Evaluation of the Air Pollution Tolerance Index of 12 Plant Species Growing in Environments with Different Air Pollution Levels

Article information

J. People Plants Environ. 2022;25(1):23-31
Publication date (electronic) : 2022 February 28
doi : https://doi.org/10.11628/ksppe.2022.25.1.23
1Master’s student, Major in Horticulture, Graduate School, Chungbuk National University, Cheongju 28644, Republic of Korea
2Professor, Department of Human Environment Design, Cheongju University, Cheongju 28503, Republic of Korea
3Professor, Department of Wood & Paper Science, Chungbuk National University, Cheongju 28644, Republic of Korea
4Senior researcher, Division of Plant Resources, Korea National Arboretum, Pocheon 11186, Republic of Korea
5Professor, Department of Horticultural Science, Chungbuk National University, Cheongju 28644, Republic of Korea
First author: Huong-Thi Bui, huongbuithi262@gmail.com, https://orcid.org/0000-0002-0796-8319
Received 2021 December 30; Revised 2022 January 25; Accepted 2022 February 16.

Abstract

Background and objective

Particulate matter (PM) is the most dangerous form of air pollution, and causes many diseases. Plants act as bio-filters to help reduce PM in the atmosphere. PM also influences the growth of plants, so selecting suitable plant species for specific environmental conditions is very important. The air pollution tolerance index (APTI) was used to determine the tolerance level of each plant species to air pollution. The purpose of this study was to determine the tolerance to air pollution of various plant species in order to identify plant species that can be grown in polluted environments; this was achieved by evaluating the APTI of plants.
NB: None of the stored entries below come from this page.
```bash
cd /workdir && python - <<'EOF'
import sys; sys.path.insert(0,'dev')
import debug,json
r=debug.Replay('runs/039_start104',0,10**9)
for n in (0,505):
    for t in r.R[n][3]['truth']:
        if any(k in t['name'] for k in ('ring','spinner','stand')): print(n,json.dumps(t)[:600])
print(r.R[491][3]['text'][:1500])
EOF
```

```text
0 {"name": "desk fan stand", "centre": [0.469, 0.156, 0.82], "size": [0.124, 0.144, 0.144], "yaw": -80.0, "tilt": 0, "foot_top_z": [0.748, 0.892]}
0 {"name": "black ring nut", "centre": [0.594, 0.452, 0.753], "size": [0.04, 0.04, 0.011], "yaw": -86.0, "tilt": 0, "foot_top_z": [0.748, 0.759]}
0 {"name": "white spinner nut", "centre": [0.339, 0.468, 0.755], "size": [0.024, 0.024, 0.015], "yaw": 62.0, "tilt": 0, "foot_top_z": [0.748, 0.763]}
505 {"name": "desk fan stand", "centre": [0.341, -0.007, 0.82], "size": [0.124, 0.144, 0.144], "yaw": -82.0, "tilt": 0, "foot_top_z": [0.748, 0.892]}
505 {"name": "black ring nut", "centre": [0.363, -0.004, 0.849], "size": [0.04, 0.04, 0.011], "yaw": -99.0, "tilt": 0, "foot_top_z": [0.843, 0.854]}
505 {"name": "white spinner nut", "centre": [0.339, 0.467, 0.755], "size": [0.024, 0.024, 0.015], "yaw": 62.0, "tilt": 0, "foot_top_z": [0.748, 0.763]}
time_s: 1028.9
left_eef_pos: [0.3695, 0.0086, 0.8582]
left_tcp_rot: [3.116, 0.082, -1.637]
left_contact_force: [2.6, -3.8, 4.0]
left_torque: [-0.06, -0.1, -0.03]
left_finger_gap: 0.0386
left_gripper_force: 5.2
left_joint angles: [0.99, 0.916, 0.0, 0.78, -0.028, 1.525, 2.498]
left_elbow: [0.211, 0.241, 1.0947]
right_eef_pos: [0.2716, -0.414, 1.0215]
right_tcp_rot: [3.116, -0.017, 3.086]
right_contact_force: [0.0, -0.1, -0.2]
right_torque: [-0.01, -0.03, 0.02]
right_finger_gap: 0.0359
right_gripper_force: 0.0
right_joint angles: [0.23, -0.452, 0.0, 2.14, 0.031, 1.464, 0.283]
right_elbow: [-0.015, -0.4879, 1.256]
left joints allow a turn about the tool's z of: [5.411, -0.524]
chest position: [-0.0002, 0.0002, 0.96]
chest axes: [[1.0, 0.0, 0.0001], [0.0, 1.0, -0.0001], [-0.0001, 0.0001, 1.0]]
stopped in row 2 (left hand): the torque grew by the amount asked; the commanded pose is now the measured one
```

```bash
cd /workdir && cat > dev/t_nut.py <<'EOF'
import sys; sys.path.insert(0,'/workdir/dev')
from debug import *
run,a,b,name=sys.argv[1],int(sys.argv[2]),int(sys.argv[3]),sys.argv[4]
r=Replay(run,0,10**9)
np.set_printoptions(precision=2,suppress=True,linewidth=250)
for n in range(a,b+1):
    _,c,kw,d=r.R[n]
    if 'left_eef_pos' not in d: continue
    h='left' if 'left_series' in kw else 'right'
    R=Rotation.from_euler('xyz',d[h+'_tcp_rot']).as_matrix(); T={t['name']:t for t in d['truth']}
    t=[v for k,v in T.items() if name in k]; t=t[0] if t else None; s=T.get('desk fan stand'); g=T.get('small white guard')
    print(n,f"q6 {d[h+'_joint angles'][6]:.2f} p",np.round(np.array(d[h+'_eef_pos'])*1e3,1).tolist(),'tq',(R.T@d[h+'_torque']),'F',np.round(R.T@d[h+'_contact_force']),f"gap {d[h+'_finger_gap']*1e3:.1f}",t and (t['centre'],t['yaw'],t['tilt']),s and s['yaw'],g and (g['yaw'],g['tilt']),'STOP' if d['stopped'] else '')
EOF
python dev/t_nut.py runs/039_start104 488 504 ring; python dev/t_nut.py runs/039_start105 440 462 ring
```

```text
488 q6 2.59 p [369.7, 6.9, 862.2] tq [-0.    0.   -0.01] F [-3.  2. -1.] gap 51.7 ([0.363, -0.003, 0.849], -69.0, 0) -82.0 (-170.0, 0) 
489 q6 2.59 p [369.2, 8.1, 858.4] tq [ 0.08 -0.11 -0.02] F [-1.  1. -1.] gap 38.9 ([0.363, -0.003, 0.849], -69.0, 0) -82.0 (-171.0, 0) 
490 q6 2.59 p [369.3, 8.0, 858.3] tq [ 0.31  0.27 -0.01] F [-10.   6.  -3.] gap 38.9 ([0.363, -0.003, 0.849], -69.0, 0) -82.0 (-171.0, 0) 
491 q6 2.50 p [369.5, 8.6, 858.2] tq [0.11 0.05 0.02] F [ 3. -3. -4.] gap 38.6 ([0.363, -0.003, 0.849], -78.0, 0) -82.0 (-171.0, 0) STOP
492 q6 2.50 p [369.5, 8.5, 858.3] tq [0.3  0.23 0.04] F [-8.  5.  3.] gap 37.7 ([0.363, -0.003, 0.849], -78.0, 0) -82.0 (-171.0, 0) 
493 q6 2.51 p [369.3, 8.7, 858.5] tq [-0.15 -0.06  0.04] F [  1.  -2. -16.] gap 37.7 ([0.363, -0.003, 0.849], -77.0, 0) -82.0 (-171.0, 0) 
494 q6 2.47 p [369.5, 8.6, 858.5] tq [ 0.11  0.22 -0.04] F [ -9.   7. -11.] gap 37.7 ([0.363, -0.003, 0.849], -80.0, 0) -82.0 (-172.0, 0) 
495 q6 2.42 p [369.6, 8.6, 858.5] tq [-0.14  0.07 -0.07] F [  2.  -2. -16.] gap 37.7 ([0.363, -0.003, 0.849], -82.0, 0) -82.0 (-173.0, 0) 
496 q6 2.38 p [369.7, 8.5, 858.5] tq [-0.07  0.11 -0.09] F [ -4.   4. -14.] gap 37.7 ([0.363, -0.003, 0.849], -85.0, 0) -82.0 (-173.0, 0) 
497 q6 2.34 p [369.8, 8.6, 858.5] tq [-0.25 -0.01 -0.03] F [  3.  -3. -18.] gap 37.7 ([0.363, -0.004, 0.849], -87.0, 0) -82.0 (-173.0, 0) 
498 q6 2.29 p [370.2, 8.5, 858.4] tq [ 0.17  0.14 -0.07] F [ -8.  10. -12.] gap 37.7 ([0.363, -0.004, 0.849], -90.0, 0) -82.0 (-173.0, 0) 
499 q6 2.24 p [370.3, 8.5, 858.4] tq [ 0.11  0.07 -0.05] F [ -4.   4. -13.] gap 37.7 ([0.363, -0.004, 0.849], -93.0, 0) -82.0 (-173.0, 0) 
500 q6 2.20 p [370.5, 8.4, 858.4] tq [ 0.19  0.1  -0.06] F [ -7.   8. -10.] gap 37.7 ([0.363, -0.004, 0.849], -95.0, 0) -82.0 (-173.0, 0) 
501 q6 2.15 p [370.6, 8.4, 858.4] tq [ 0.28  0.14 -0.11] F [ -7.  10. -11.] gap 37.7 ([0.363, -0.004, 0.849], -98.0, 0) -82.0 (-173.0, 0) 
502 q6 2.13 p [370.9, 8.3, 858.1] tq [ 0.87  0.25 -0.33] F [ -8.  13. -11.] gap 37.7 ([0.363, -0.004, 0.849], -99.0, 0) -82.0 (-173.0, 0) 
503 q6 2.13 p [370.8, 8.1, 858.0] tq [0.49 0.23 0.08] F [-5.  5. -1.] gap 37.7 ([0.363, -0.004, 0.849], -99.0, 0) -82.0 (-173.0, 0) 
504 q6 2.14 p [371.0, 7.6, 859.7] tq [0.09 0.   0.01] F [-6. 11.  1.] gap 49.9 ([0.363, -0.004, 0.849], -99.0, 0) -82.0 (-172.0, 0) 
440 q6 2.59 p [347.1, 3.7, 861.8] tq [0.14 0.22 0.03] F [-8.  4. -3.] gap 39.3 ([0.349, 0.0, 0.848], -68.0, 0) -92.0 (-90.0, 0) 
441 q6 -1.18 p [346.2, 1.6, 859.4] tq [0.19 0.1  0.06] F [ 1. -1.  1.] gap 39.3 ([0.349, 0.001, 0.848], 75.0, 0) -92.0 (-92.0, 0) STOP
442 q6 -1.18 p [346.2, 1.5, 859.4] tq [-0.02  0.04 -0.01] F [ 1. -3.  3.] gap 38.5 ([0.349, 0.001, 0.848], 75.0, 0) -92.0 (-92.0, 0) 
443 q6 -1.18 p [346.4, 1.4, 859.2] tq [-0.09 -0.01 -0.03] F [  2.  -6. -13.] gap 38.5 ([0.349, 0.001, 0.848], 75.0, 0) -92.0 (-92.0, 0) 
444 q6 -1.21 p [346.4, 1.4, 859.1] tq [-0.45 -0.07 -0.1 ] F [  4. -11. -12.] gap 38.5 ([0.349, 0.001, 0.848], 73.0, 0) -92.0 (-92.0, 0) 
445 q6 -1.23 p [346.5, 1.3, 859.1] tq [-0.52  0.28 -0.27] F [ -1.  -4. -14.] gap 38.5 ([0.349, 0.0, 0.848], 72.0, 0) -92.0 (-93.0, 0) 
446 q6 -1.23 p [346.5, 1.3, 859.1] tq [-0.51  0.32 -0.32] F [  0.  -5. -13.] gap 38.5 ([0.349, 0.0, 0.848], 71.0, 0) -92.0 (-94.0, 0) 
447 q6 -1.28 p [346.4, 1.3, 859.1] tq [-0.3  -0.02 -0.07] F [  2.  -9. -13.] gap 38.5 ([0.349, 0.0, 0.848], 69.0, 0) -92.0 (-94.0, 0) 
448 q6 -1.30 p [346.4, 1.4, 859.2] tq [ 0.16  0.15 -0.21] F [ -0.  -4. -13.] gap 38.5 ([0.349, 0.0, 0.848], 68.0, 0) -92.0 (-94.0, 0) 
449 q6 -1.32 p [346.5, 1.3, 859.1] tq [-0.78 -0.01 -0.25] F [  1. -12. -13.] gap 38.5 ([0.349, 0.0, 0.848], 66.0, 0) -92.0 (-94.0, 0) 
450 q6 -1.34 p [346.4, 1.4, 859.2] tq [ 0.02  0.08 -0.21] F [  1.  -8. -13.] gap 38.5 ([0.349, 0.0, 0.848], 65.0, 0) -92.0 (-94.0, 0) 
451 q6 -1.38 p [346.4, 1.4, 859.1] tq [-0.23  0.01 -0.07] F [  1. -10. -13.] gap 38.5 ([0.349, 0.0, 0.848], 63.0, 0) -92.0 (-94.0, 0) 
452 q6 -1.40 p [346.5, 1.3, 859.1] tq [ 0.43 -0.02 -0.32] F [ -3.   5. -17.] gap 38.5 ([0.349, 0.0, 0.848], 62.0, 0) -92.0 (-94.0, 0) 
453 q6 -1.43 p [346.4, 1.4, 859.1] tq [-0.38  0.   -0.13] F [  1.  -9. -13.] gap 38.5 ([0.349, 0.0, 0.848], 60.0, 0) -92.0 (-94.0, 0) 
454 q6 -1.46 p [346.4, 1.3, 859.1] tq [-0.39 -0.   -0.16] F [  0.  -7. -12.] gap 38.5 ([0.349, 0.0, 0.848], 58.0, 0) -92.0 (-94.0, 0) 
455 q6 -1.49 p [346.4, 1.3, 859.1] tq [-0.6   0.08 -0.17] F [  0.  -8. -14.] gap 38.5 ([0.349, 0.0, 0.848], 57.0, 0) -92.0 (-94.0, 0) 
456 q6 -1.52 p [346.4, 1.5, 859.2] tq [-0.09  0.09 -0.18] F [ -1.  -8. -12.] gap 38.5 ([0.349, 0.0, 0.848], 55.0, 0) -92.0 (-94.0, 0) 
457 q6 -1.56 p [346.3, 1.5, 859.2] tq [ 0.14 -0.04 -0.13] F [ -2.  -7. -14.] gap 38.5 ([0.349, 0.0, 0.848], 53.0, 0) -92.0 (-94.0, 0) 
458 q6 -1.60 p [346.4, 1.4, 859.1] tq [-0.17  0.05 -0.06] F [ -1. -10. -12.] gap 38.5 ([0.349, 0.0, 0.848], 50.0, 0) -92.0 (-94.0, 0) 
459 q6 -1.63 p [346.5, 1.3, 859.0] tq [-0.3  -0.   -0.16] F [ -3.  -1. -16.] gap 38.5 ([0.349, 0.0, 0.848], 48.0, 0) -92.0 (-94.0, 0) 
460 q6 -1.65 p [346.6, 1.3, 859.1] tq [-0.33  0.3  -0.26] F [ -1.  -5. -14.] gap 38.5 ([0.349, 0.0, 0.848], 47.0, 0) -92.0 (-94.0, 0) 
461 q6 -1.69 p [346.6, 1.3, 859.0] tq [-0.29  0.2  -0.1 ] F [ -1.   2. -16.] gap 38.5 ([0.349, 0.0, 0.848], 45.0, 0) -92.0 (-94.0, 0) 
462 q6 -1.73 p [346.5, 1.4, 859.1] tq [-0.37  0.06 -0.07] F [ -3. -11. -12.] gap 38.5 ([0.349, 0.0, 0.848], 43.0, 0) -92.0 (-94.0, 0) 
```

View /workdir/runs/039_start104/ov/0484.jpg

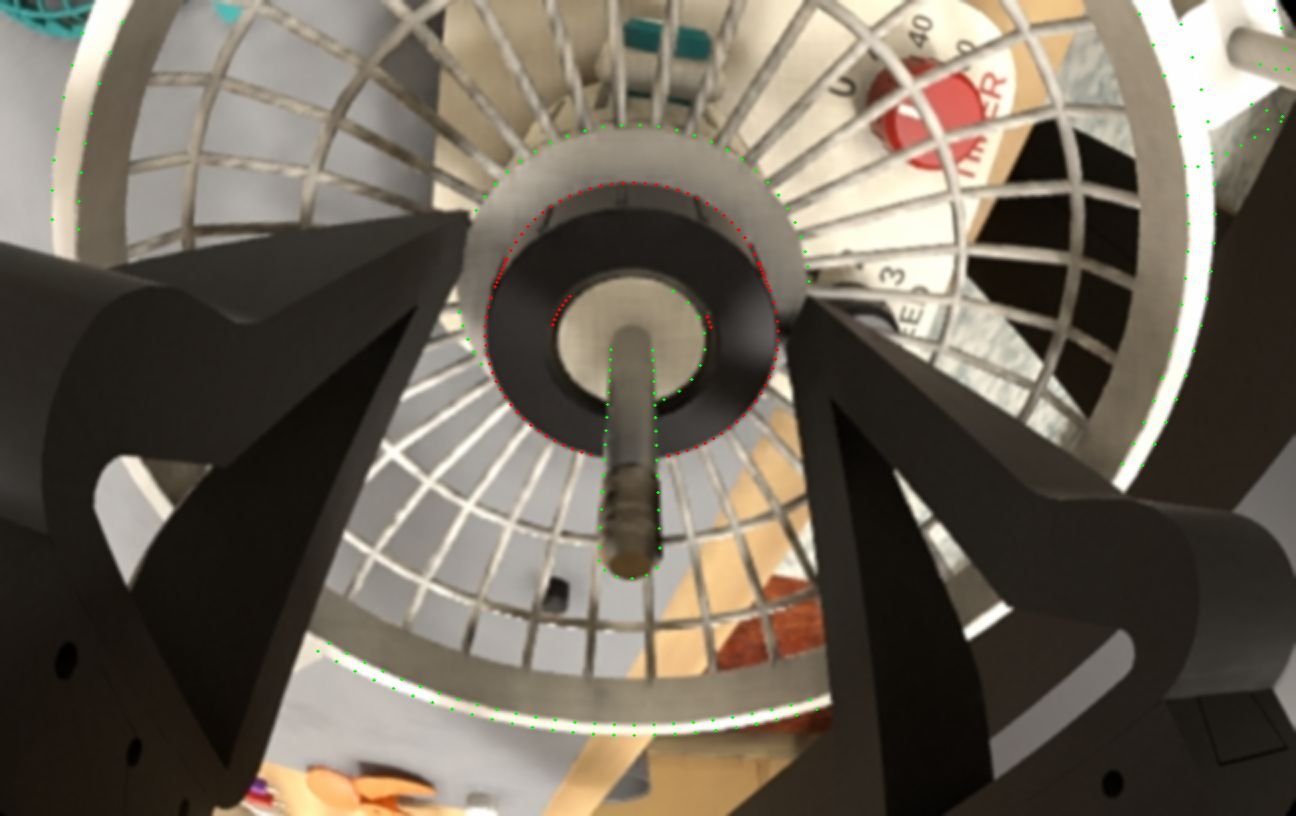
This study analyzed the biochemical parameters of 12 plant species at two sites with different air pollution levels (urban forest and roadside) to assess and compare the APTI of plant species.

Methods

The healthy leaves of 12 plant species (6 broad leaves and 6 needle leaves) that are commonly used in landscapes in Korea were chosen for this study. The same plant species were collected from two sites with different pollution levels and were analyzed immediately; one site was an urban forest (Chungcheongbuk-do Forest Environment Research Institute) with an area of 25 ha and featuring high vegetation coverage, while the other was at a high-traffic roadside next to a crossroads near the Cheongju Express Bus Terminal. We used the leaf samples to analyze four biochemical parameters of each plant: leaf extract pH (pH), relative leaf water content (RWC), total chlorophyll (TChl), and ascorbic acid. Finally, based on these values, APTI values were calculated.

Results

The APTI values were different between all 12 plant species at both sites with different levels of pollution. APTI had a significant correlation with the biochemical parameters of plants. Plants in the urban forest and at the roadside showed APTI values ranging from 6.89–9.37 and 7.57–9.94, respectively. The APTI of the roadside plant species tended to be higher than that of the plants from the urban forest. Among 12 plant species, Acer palmatum, Acer buergerianum, and Pinus densiflora had high APTI values. These plant species can serve as biofilters in environments with high air pollution.

Conclusion

The APTI of the 12 plant species in this study can aid in the selection of suitable plant species from environments with different levels of air pollution. The high APTI of some roadside plant species may show their tolerance under environmental pollution-related stress, or demonstrate their adaptability to the polluted environment. In the future, we need to examine more plant species under various environmental conditions to understand their tolerance levels to air pollution and to correlate plants with air pollution. Further, more studies on other air pollutants that can influence plant growth, such as SO2 and NOx, should be conducted.

Introduction

Air pollution is one of the most critical threats to human health, resulting in respiratory system and heart disease, and lung cancer. Many studies have shown that traffic emissions are one of key sources that can lead to the increased concentration of air pollution in urban areas; as such, controlling the air quality in urban areas is becoming a considerable challenge (Choudhary and Gokhale, 2019; Ghermandi et al., 2019).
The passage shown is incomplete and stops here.